Perhaps the most pleasing and refreshing nugget of counsel in these pages is McCann’s injunction against excessive use of the semicolon: “It is a muscular comma when used correctly,” he rightly reminds us. Though the tendency to abuse this punctuation mark is by no means limited to inexperienced writers, it does crop up an awful lot in emerging fiction, and it’s easy enough to understand why.

Repeated semicolon deployment works as a sort of syntactic crutch, a get-out that helps elide over weaknesses in the rhythm and flow of the prose. It can bestow a superficial veneer of dreamy profundity, an effect that comes too easily and too cheaply to be worth much at all. Saturation will usually result in prose that feels untethered and insubstantial, and lacks conviction.

Some of McCann’s other recommendations are less convincing. His chapter on characterisation advises writers to get to know their creations inside out, to really understand what makes them tick – “What is the first time she shoplifted? What makes her happy? What terrifies her? What does she feel most guilty about?” and so on – in order to make them as vivid as possible. But is this always necessary? A many worthy modern novels have featured comparatively two-dimensional protagonists whose neuroses are only lightly adumbrated, and whose portraits are all the more compelling for being, in a sense, unfinished.

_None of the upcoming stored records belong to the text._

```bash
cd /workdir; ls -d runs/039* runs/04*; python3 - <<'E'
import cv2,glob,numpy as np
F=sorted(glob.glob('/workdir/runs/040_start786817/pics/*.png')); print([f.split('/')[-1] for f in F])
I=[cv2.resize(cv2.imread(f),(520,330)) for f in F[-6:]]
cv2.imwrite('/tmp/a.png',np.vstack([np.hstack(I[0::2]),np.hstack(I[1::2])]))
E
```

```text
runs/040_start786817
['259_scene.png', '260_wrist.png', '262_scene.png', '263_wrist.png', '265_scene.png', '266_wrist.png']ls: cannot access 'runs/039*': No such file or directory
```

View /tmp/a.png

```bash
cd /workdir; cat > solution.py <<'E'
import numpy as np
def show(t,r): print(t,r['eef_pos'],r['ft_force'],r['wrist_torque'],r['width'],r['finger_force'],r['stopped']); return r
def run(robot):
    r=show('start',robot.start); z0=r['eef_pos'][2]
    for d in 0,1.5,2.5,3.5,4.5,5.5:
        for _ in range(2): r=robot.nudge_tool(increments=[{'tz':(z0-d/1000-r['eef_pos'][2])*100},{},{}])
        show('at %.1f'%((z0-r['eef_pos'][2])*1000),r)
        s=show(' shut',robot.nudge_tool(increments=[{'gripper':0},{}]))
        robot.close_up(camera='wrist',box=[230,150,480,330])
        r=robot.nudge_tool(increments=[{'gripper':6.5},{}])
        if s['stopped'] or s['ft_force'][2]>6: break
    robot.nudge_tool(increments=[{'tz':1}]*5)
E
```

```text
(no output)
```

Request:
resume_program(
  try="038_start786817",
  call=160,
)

It is important for such literary guidance manuals to avoid being too prescriptive if they are not to stifle creativity, although to McCann’s credit he does take care to qualify many of his suggestions to ensure they are not interpreted too rigidly.

The opening line

More egregiously, McCann lends his endorsement to that dubious mainstay of creative writing didacticism: that the prescription that a story’s opening line must pack a hefty punch. The excessive emphasis afforded to this imperative – be simultaneously profound, urgent, clever, funny, shocking, all in one sentence – is responsible for the prevalence of grotesquely overwritten opening sentences in workshopped fiction. Some stories even read as though they were conceived, in their entirety, by working backwards from a painstakingly arresting first sentence.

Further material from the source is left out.